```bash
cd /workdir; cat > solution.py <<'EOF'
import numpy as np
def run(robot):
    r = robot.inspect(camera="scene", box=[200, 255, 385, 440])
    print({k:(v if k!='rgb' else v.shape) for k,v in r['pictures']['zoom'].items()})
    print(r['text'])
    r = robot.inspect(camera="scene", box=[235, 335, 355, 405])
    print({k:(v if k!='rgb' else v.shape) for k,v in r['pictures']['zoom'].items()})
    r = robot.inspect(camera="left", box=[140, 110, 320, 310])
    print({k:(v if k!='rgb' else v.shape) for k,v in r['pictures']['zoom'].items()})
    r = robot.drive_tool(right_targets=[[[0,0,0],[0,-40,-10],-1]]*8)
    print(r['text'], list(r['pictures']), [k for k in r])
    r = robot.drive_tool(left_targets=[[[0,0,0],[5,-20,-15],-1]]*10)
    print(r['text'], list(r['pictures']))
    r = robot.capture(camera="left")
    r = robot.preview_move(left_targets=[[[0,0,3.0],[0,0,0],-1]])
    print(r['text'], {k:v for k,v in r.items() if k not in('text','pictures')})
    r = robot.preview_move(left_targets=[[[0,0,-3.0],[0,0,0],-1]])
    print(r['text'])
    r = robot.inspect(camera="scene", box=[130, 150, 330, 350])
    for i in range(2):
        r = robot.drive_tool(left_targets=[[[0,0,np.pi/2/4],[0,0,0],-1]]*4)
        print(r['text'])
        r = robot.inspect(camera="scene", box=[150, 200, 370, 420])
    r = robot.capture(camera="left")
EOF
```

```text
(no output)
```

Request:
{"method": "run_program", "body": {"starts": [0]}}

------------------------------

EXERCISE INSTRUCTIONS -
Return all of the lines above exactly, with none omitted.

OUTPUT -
```bash
cd /workdir; cat > solution.py <<'EOF'
import numpy as np
def run(robot):
    r = robot.inspect(camera="scene", box=[200, 255, 385, 440])
    print({k:(v if k!='rgb' else v.shape) for k,v in r['pictures']['zoom'].items()})
    print(r['text'])
    r = robot.inspect(camera="scene", box=[235, 335, 355, 405])
    print({k:(v if k!='rgb' else v.shape) for k,v in r['pictures']['zoom'].items()})
    r = robot.inspect(camera="left", box=[140, 110, 320, 310])
    print({k:(v if k!='rgb' else v.shape) for k,v in r['pictures']['zoom'].items()})
    r = robot.drive_tool(right_targets=[[[0,0,0],[0,-40,-10],-1]]*8)
    print(r['text'], list(r['pictures']), [k for k in r])
    r = robot.drive_tool(left_targets=[[[0,0,0],[5,-20,-15],-1]]*10)
    print(r['text'], list(r['pictures']))
    r = robot.capture(camera="left")
    r = robot.preview_move(left_targets=[[[0,0,3.0],[0,0,0],-1]])
    print(r['text'], {k:v for k,v in r.items() if k not in('text','pictures')})
    r = robot.preview_move(left_targets=[[[0,0,-3.0],[0,0,0],-1]])
    print(r['text'])
    r = robot.inspect(camera="scene", box=[130, 150, 330, 350])
    for i in range(2):
        r = robot.drive_tool(left_targets=[[[0,0,np.pi/2/4],[0,0,0],-1]]*4)
        print(r['text'])
        r = robot.inspect(camera="scene", box=[150, 200, 370, 420])
    r = robot.capture(camera="left")
EOF
```

```text
(no output)
```

Request:
{"method": "run_program", "body": {"starts": [0]}}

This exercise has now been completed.